Peygamber Efendimiz (S.A.V.) zamanında müşrikler İslam’a ve Peygamber’e hakaret içeren şiir yazmaya başlıyorlar. Bunun üzerine Hazreti Peygamber Efendimiz, Müslüman olan şairlerden onlara cevap vermelerini istiyor. Bu mücadele içerisinde Şuara Suresi ve şairlerle ilgili ayetler iniyor. Bunları biz bilmek mecburiyetindeyiz. İslam Medeniyeti’nin insanlarıyız, Müslüman insanlarız. Şiirin, sanatın kaynağını, nereden geliyor, neden bir mücadele aracı oluyor bilmek zorundayız.”
“ŞİİR AYNI ZAMANDA BİR SAVAŞ ARACIDIR”
Şair Nurullah Genç, şiirin bir savaş aracı olduğunu ifade etti. Genç, sözlerini şöyle sürdürdü: “Şiir, heyecanlarımız için, duygusal etkileşimlerimizi, irkilmelerimiz nakil etmek için kalemi elimize alarak yazacağımız ve sanki bunun için okuyacağımız metinden daha fazlasıdır. Bunu bilmemiz gerekiyor. Şiir aynı zamanda bir savaş aracıdır. Medeniyetimizin savaş aracı, inancımızın savaş aracıdır. Çünkü Peygamber Efendimiz devrinde öyle oluyor. Hasan Bin Sabit’e Hazreti Peygamber, ‘Ey Hasan, sen de onlara karşı söyle’ diyebiliyor.

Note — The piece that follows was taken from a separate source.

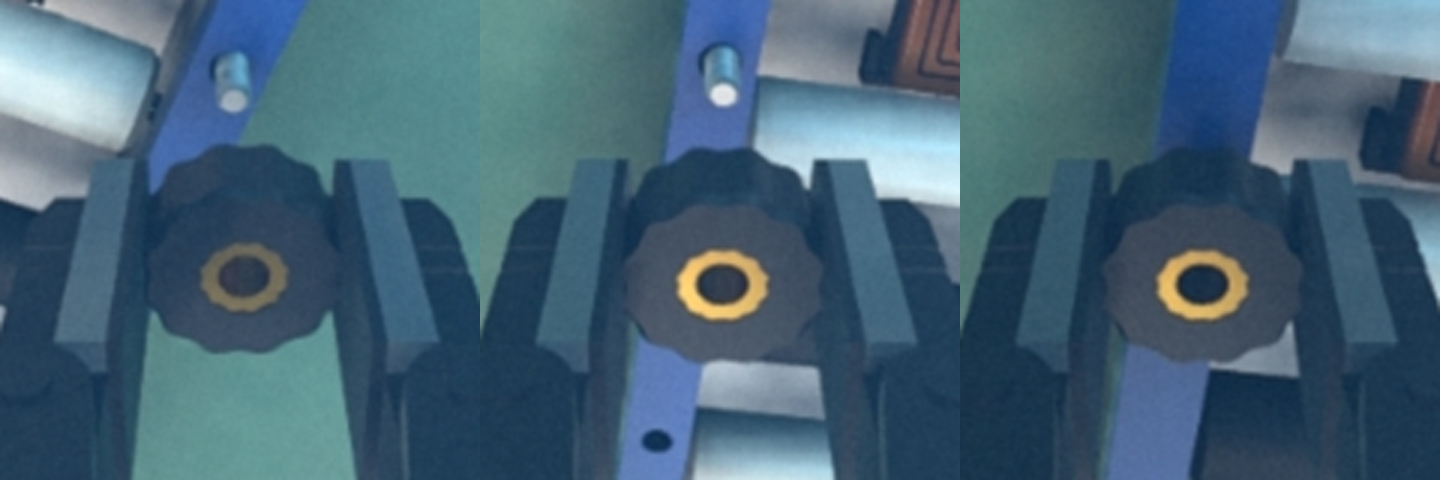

Hasan Bin Sabit, ‘Peygamber Şairi’ olarak anılıyor.” Peygamber Efendimize yazılan naatlar hakkında da bilgiler veren Genç, “Diyanet İşleri Vakfı 1990 yılında Naat-ı Şerif Yarışması düzenlemişti. Yağmur şiirimiz Allah nasip etti büyük ödülü aldı, binlerce naat gelmişti” dedi. Yağmur şiirinin yazılış serüvenini de anlatan Genç, “Topkapı Otogarı’nda yaklaşık 4-5 saat bir otobüsün camında bekleyişten sonra biletin arkasındaki boşluğa, ‘Sensiz, ufuklarıma yalancı bir tan düştü/ Sensiz kıtalar boyu uzayan vatan düştü/ Bir kölelik ruhuna mahkûm olunca gönül/ Yüzyıllardır dorukta bekleyen sultan düştü’ diye yazmak nasip olmuştu” diyerek konuşmasını Yağmur Şiirini okuyarak bitirdi.